Isabel Allende, a Chilean-American writer who’s received Chile’s National Literature Prize and the Presidential Medal of Freedom in 2014 by President Barack Obama, has been called “the world’s most widely read Spanish-language author”. Born in 1942, her novels are often based on her experiences and historical events, paying tribute to the lives of women. When Augusto Pinochet seized power in Chile in a military coup in 1973, Allende eventually found her name on a “wanted list”; she fled to Venezuela where she stayed for thirteen years. Eventually, she was granted United States citizenship in 1993, having lived in California since 1989.

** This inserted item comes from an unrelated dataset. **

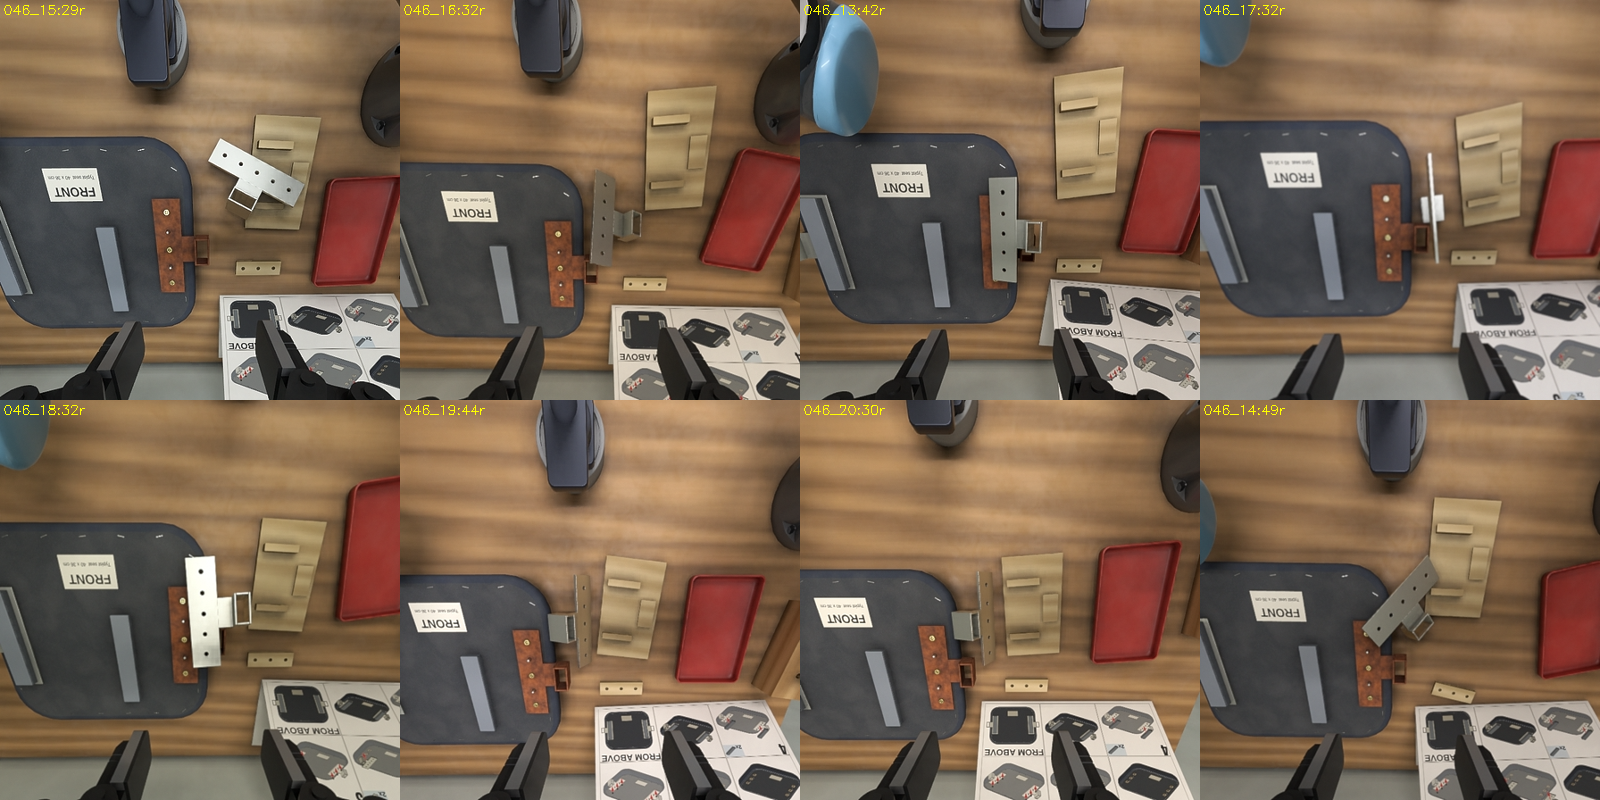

Her well-known works include La casa de los espíritus (The House of the Spirits) and La ciudad de las bestias (City of the Beasts). However, it was her novel Largo pétalo de mar (A Long Petal of the Sea) that introduced me to Allende’s writing. The title is taken from a line from a poem by Pablo Neruda, who’s considered Chile’s national poet and who died during Pinochet’s coup d’état of the nation (with many suspecting the government’s involvement in his death): he describes Chile as a “long petal of the sea and wine and snow / with a belt of black and white foam”.
I’ve read both the Spanish and English versions and her smooth prose remains powerful regardless of language; however, perhaps because the novel was originally written in Spanish, I find that the Spanish version consistently flows in an almost poetic manner. From the very beginning, the lengthy, descriptive language fleshes out a battle-scarred Spain in the throes of the Spanish Civil War, developing the themes of war, exile, migration, and identity alongside the protagonists who must navigate from Spain to France to Chile to Venezuela.
Although my column focuses heavily on translation (translation practice, theory, organizations, and so forth), I wanted to begin exploring the topic of global literature. In today’s political climate, where English and Western literature are (metaphorically and legally) being placed on a higher pedestal, multiculturalism and global literature are necessary to draw the fine line between mere unfamiliarity and willful ignorance. In Largo pétalo de mar, language and literature (in both Spanish and English) aren’t discussed as much as issues of conflict and class; nonetheless, reading and absorbing the universality of these topics highlights the very basic (yet very necessary) lesson that we all share humanity. The bombs that fell on Spain in the 1930s are no different from the bombs that have fallen, are falling, and will fall anywhere else: devastation is universal. The more people realize this common fact, the more open-minded and well-versed the world will be.